Jan 6 Committee Hearing 7: “unhinged meeting”

The hearing Tuesday was the seventh for the Jan. 6 committee. Over the past month, the panel has created a narrative of a defeated Trump “detached from reality,” clinging to false claims of voter fraud and working feverishly to reverse his election defeat. It all culminated with the attack on the Capitol.

Unwilling to believe there was no election fraud, Donald Trump turned to a bunch of wild-eyed conspiracy theorists and amoral opportunists.
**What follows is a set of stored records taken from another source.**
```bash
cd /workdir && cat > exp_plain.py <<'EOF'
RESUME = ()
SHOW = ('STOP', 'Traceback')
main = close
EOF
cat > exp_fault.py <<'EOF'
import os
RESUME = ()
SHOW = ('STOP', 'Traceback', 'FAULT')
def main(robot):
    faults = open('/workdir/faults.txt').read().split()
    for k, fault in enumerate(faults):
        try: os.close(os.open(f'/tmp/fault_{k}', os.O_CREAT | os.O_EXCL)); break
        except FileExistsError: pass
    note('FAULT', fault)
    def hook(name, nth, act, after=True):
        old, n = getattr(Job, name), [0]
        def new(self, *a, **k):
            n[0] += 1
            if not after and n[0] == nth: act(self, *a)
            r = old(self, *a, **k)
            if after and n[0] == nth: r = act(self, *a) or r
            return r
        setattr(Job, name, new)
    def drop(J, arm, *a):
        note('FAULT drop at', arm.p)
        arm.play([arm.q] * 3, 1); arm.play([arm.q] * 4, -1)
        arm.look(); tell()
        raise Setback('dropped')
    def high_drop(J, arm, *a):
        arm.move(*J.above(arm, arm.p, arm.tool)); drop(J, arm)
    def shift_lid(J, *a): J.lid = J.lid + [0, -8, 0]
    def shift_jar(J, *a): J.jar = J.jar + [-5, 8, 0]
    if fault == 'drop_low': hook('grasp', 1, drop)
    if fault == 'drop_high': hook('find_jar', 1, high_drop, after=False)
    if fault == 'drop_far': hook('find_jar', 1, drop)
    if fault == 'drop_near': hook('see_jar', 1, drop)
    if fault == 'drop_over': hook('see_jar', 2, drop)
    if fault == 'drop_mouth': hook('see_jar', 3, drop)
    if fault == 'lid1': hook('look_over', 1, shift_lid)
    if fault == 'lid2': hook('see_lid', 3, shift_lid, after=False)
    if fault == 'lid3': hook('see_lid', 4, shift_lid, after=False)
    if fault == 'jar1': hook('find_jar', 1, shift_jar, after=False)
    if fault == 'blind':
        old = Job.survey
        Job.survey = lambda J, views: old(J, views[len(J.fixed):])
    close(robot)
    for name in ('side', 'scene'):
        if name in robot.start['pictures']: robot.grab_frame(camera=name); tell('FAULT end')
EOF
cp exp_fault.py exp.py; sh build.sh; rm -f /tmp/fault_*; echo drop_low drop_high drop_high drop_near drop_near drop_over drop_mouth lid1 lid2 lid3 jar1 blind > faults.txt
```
Sidney Powell, General Flynn and Rudy Guiliani made their way under the official White House radar to pitch Trump on the idea of appointing Powell as a special counsel to probe supposed election fraud and having the federal government seize voting machines from various states, apparently in pursuit of the bizarre notion that those machines had somehow been used to steal the election for Democratic nominee Joe Biden. Tuesday’s session revealed details of an “unhinged” late night meeting at the White House with Donald Trump’s outside lawyers in a last-ditch effort to pursue his false claims of voter fraud before the defeated president summoned a mob to the U.S. Capitol.

It was a White House meeting unlike anything you’d ever imagine in our country. Or at least in any sane nation.

The House panel on Jan. 6 took us inside a meeting-cum-clash between objective reality and evidence-free autocratic idiocy, with Sidney Powell the very personification of the latter, aided and abetted by fanatical Michael Flynn, falsehood-furthering Rudy Giuliani and Patrick Byrne, the head of the online retail company Overstock.. Cipollone and other White House officials scrambled to intervene in the late-night meeting. It erupted in shouting and screaming, another aide testified.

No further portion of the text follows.